T-00069: Method for Simultaneous Delivery of Multiple Drugs Through Skin

Inventors: Omathanu Perumal, Preety Sahdev, Vamsi Venuganti, Radhey Kaushik
Article by Lance Nixon

South Dakota State University research using an innovative strategy for delivering gene-based medications through the skin reduced the volume of skin tumors by 60 percent in mice.

Associate professor Omathanu Perumal in SDSU’s Department of Pharmaceutical Sciences is leading the research. His team includes Vamsi Venuganti, a graduate student working with Perumal, distinguished professor Chandradhar Dwivedi, head of the Department of Pharmaceutical Sciences, and associate professor Radhey Kaushik of SDSU’s Department of Biology and Microbiology.

The medication they used in the experiment is a technology called “antisense therapy” that interrupts the cancer cells’ messaging in what Perumal calls “biological jamming” of signals. That is, the medication interrupts the way cancer cells’ DNA  produces a protein that forms the skin cancer.

What is innovative about the SDSU work is a new approach that combines techniques for delivering medications through the skin and modifying the DNA-based medicine.

Delivering medications through skin is not a new concept.  Skin is easily accessible and, with a surface area of about 20 square feet, is the largest organ of the human body.

 A motion sickness drug delivered through the skin via a patch came into use in the early 1980s, and nicotine replacement therapy with patches has also been successful in the years since then. But there are still only about 12 to 14 drugs that can be delivered through the skin, Perumal said, and those tend to be potent, lipid-soluble, low-dose small- molecule drugs.

“The difficulty is that the skin is also one of the most highly impermeable membranes of the human body. It’s designed to protect the other organs of the body against external agents.”

Since the function of skin is to act as a barrier, it will naturally resist entry of any foreign material into the body, including any drugs.  However, altering the skin for a period of time could allow entry of the drug through skin in a safe manner. Some of the methods that are known to alter skin are small electrical current, ultrasound, and microneedles.

Another way to deliver drug through skin is to alter the drug.  This is particularly difficult for some of the new generation of drug currently under development such as DNA-based medicines.

The difficulty for the therapy, Perumal said, is that DNA-based medicines— the kind that ‘jams’ cancer cells’ messages, for example — are large molecules with a negative charge.
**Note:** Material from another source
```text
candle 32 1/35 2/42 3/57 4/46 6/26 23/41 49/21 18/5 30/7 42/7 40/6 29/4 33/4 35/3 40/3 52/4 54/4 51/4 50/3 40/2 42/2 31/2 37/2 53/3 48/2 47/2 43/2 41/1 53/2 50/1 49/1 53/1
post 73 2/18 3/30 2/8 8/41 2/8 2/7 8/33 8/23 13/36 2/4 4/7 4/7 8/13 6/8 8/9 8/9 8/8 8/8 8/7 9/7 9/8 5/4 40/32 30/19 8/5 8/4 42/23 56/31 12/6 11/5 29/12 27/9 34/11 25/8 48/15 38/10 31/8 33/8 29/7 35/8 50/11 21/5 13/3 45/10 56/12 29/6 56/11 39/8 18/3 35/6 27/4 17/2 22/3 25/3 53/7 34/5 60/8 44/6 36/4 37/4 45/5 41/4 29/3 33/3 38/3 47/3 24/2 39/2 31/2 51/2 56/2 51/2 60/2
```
That is a problem because most of the biological membranes of the body including skin are negatively charged, which poses a challenge in getting these drugs past skin and also across the cancer cells because they repel each other.

“Our goal is to modify the charge of the DNA and then get it into the skin,” Perumal said. “We take DNA, which is negatively charged, and we join it with a polymer which is positively charged to form a complex.”

The advantages of this complex are that it is more stable than the DNA-based medicine alone; it is positively charged and can be taken up easily by negatively charged cells.

In addition to creating positively charged DNA-based medicine, which allows negatively charged skin to attract medicine, a technology called iontophoresis is used to push the charged complex via two processes called as electrorepulsion and electroosmosis.  Iontophoresis does this by generating an electrical field with a small electrical current (similar to the current supplied by a watch batter), which allows the positively charged complex to penetrate much better into the skin.

“There are a couple of iontophoretic patches already in the market for small drugs used for numbing the skin and for pain management, but we have shown that this technology can also be used for delivering large molecules such as DNA,” Perumal said.

The Skin Cancer Foundation and the South Dakota 2010 Initiative are funding the research. As the work proceeds, Perumal said, SDSU will also explore the same combination strategy for delivering drugs to treat melanoma, a very serious form of skin cancer, as well as other skin conditions such as psoriasis, and also for delivering vaccines through skin.